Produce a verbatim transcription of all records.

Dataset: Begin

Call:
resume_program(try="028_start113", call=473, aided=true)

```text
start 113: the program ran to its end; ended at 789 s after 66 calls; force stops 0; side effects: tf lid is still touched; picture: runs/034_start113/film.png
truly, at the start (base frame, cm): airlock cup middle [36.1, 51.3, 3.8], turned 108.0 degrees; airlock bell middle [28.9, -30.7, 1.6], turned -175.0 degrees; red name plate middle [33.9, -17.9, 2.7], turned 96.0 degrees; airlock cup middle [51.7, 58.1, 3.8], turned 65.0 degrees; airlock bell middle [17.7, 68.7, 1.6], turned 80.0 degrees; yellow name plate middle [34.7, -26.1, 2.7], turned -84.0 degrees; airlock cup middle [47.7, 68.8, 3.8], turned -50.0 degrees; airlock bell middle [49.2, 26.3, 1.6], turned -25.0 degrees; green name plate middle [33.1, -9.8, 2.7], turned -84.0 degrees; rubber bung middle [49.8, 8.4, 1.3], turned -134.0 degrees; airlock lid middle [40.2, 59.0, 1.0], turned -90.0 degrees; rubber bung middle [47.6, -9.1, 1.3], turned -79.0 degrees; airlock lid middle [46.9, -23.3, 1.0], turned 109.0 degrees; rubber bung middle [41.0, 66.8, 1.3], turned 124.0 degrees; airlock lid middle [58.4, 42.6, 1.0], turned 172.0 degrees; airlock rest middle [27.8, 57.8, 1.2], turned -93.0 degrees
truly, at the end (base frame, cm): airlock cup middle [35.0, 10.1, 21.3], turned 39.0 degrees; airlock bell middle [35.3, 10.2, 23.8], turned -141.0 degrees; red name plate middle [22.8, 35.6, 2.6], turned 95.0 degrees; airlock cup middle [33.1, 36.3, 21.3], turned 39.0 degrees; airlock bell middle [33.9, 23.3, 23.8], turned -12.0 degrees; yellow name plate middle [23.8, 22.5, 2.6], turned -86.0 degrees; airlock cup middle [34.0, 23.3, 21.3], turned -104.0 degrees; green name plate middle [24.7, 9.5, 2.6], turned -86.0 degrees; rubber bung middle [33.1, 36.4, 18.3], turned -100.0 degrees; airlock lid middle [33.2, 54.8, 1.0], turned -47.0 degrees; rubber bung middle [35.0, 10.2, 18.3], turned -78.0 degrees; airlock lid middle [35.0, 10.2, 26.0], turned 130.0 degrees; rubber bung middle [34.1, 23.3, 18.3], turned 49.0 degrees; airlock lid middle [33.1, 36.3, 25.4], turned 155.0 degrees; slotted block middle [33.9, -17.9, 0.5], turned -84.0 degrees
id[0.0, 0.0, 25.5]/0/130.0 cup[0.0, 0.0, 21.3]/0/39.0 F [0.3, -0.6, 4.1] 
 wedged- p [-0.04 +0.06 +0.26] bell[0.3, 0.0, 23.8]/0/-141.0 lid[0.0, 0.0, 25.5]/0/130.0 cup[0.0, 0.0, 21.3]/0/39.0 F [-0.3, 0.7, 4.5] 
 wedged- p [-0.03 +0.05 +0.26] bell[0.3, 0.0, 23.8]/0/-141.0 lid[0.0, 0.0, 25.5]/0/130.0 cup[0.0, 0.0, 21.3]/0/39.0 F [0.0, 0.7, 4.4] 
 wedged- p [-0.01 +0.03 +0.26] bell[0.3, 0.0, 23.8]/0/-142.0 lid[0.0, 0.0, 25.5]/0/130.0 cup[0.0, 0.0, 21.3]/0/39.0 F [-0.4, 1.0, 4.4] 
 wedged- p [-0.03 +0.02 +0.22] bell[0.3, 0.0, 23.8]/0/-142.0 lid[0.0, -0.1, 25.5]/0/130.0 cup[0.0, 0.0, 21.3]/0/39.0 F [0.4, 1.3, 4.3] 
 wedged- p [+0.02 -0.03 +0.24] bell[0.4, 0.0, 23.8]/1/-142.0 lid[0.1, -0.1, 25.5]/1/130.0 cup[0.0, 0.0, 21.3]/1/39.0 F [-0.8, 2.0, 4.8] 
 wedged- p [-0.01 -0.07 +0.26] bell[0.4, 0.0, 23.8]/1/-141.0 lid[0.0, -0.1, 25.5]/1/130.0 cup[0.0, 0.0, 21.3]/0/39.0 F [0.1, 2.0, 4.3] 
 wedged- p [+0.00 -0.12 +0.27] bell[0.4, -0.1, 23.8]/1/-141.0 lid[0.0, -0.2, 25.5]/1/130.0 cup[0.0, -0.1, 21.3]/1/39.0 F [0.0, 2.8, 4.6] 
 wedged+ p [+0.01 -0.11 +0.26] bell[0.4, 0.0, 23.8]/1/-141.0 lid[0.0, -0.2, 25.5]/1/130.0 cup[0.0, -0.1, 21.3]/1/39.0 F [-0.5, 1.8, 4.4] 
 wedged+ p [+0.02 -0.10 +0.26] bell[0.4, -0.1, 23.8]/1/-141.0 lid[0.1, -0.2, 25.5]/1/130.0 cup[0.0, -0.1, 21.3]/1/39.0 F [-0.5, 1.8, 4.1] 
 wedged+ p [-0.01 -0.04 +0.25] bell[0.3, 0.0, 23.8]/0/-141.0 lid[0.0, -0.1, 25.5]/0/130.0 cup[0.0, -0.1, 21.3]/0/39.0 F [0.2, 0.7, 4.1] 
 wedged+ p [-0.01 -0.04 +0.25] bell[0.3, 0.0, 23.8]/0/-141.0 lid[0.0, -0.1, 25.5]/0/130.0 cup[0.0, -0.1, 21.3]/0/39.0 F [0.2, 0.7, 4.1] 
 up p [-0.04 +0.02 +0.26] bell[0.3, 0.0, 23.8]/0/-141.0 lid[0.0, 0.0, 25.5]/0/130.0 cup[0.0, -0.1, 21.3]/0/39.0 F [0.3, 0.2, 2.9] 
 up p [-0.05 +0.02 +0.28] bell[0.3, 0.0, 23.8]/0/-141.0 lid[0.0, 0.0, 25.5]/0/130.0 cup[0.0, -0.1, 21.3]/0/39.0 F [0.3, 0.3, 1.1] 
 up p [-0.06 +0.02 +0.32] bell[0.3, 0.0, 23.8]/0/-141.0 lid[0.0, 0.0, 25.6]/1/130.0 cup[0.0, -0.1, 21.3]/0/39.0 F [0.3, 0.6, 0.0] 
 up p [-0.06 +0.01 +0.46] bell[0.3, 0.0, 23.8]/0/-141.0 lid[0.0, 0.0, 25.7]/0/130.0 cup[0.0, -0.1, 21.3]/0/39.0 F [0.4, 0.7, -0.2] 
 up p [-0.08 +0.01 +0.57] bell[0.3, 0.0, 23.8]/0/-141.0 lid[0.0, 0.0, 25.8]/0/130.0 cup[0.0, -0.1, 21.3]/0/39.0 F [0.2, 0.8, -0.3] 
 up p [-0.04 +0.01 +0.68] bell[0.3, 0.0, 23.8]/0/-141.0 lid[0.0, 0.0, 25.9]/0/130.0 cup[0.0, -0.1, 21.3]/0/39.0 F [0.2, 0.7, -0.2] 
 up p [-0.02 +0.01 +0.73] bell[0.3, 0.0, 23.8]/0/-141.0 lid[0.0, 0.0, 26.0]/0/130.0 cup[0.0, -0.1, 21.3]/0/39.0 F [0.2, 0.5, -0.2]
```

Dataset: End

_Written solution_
Call:
resume_program(try="028_start113", call=473, aided=true)

```text
start 113: the program ran to its end; ended at 789 s after 66 calls; force stops 0; side effects: tf lid is still touched; picture: runs/034_start113/film.png
truly, at the start (base frame, cm): airlock cup middle [36.1, 51.3, 3.8], turned 108.0 degrees; airlock bell middle [28.9, -30.7, 1.6], turned -175.0 degrees; red name plate middle [33.9, -17.9, 2.7], turned 96.0 degrees; airlock cup middle [51.7, 58.1, 3.8], turned 65.0 degrees; airlock bell middle [17.7, 68.7, 1.6], turned 80.0 degrees; yellow name plate middle [34.7, -26.1, 2.7], turned -84.0 degrees; airlock cup middle [47.7, 68.8, 3.8], turned -50.0 degrees; airlock bell middle [49.2, 26.3, 1.6], turned -25.0 degrees; green name plate middle [33.1, -9.8, 2.7], turned -84.0 degrees; rubber bung middle [49.8, 8.4, 1.3], turned -134.0 degrees; airlock lid middle [40.2, 59.0, 1.0], turned -90.0 degrees; rubber bung middle [47.6, -9.1, 1.3], turned -79.0 degrees; airlock lid middle [46.9, -23.3, 1.0], turned 109.0 degrees; rubber bung middle [41.0, 66.8, 1.3], turned 124.0 degrees; airlock lid middle [58.4, 42.6, 1.0], turned 172.0 degrees; airlock rest middle [27.8, 57.8, 1.2], turned -93.0 degrees
truly, at the end (base frame, cm): airlock cup middle [35.0, 10.1, 21.3], turned 39.0 degrees; airlock bell middle [35.3, 10.2, 23.8], turned -141.0 degrees; red name plate middle [22.8, 35.6, 2.6], turned 95.0 degrees; airlock cup middle [33.1, 36.3, 21.3], turned 39.0 degrees; airlock bell middle [33.9, 23.3, 23.8], turned -12.0 degrees; yellow name plate middle [23.8, 22.5, 2.6], turned -86.0 degrees; airlock cup middle [34.0, 23.3, 21.3], turned -104.0 degrees; green name plate middle [24.7, 9.5, 2.6], turned -86.0 degrees; rubber bung middle [33.1, 36.4, 18.3], turned -100.0 degrees; airlock lid middle [33.2, 54.8, 1.0], turned -47.0 degrees; rubber bung middle [35.0, 10.2, 18.3], turned -78.0 degrees; airlock lid middle [35.0, 10.2, 26.0], turned 130.0 degrees; rubber bung middle [34.1, 23.3, 18.3], turned 49.0 degrees; airlock lid middle [33.1, 36.3, 25.4], turned 155.0 degrees; slotted block middle [33.9, -17.9, 0.5], turned -84.0 degrees
id[0.0, 0.0, 25.5]/0/130.0 cup[0.0, 0.0, 21.3]/0/39.0 F [0.3, -0.6, 4.1] 
 wedged- p [-0.04 +0.06 +0.26] bell[0.3, 0.0, 23.8]/0/-141.0 lid[0.0, 0.0, 25.5]/0/130.0 cup[0.0, 0.0, 21.3]/0/39.0 F [-0.3, 0.7, 4.5] 
 wedged- p [-0.03 +0.05 +0.26] bell[0.3, 0.0, 23.8]/0/-141.0 lid[0.0, 0.0, 25.5]/0/130.0 cup[0.0, 0.0, 21.3]/0/39.0 F [0.0, 0.7, 4.4] 
 wedged- p [-0.01 +0.03 +0.26] bell[0.3, 0.0, 23.8]/0/-142.0 lid[0.0, 0.0, 25.5]/0/130.0 cup[0.0, 0.0, 21.3]/0/39.0 F [-0.4, 1.0, 4.4] 
 wedged- p [-0.03 +0.02 +0.22] bell[0.3, 0.0, 23.8]/0/-142.0 lid[0.0, -0.1, 25.5]/0/130.0 cup[0.0, 0.0, 21.3]/0/39.0 F [0.4, 1.3, 4.3] 
 wedged- p [+0.02 -0.03 +0.24] bell[0.4, 0.0, 23.8]/1/-142.0 lid[0.1, -0.1, 25.5]/1/130.0 cup[0.0, 0.0, 21.3]/1/39.0 F [-0.8, 2.0, 4.8] 
 wedged- p [-0.01 -0.07 +0.26] bell[0.4, 0.0, 23.8]/1/-141.0 lid[0.0, -0.1, 25.5]/1/130.0 cup[0.0, 0.0, 21.3]/0/39.0 F [0.1, 2.0, 4.3] 
 wedged- p [+0.00 -0.12 +0.27] bell[0.4, -0.1, 23.8]/1/-141.0 lid[0.0, -0.2, 25.5]/1/130.0 cup[0.0, -0.1, 21.3]/1/39.0 F [0.0, 2.8, 4.6] 
 wedged+ p [+0.01 -0.11 +0.26] bell[0.4, 0.0, 23.8]/1/-141.0 lid[0.0, -0.2, 25.5]/1/130.0 cup[0.0, -0.1, 21.3]/1/39.0 F [-0.5, 1.8, 4.4] 
 wedged+ p [+0.02 -0.10 +0.26] bell[0.4, -0.1, 23.8]/1/-141.0 lid[0.1, -0.2, 25.5]/1/130.0 cup[0.0, -0.1, 21.3]/1/39.0 F [-0.5, 1.8, 4.1] 
 wedged+ p [-0.01 -0.04 +0.25] bell[0.3, 0.0, 23.8]/0/-141.0 lid[0.0, -0.1, 25.5]/0/130.0 cup[0.0, -0.1, 21.3]/0/39.0 F [0.2, 0.7, 4.1] 
 wedged+ p [-0.01 -0.04 +0.25] bell[0.3, 0.0, 23.8]/0/-141.0 lid[0.0, -0.1, 25.5]/0/130.0 cup[0.0, -0.1, 21.3]/0/39.0 F [0.2, 0.7, 4.1] 
 up p [-0.04 +0.02 +0.26] bell[0.3, 0.0, 23.8]/0/-141.0 lid[0.0, 0.0, 25.5]/0/130.0 cup[0.0, -0.1, 21.3]/0/39.0 F [0.3, 0.2, 2.9] 
 up p [-0.05 +0.02 +0.28] bell[0.3, 0.0, 23.8]/0/-141.0 lid[0.0, 0.0, 25.5]/0/130.0 cup[0.0, -0.1, 21.3]/0/39.0 F [0.3, 0.3, 1.1] 
 up p [-0.06 +0.02 +0.32] bell[0.3, 0.0, 23.8]/0/-141.0 lid[0.0, 0.0, 25.6]/1/130.0 cup[0.0, -0.1, 21.3]/0/39.0 F [0.3, 0.6, 0.0] 
 up p [-0.06 +0.01 +0.46] bell[0.3, 0.0, 23.8]/0/-141.0 lid[0.0, 0.0, 25.7]/0/130.0 cup[0.0, -0.1, 21.3]/0/39.0 F [0.4, 0.7, -0.2] 
 up p [-0.08 +0.01 +0.57] bell[0.3, 0.0, 23.8]/0/-141.0 lid[0.0, 0.0, 25.8]/0/130.0 cup[0.0, -0.1, 21.3]/0/39.0 F [0.2, 0.8, -0.3] 
 up p [-0.04 +0.01 +0.68] bell[0.3, 0.0, 23.8]/0/-141.0 lid[0.0, 0.0, 25.9]/0/130.0 cup[0.0, -0.1, 21.3]/0/39.0 F [0.2, 0.7, -0.2] 
 up p [-0.02 +0.01 +0.73] bell[0.3, 0.0, 23.8]/0/-141.0 lid[0.0, 0.0, 26.0]/0/130.0 cup[0.0, -0.1, 21.3]/0/39.0 F [0.2, 0.5, -0.2]
```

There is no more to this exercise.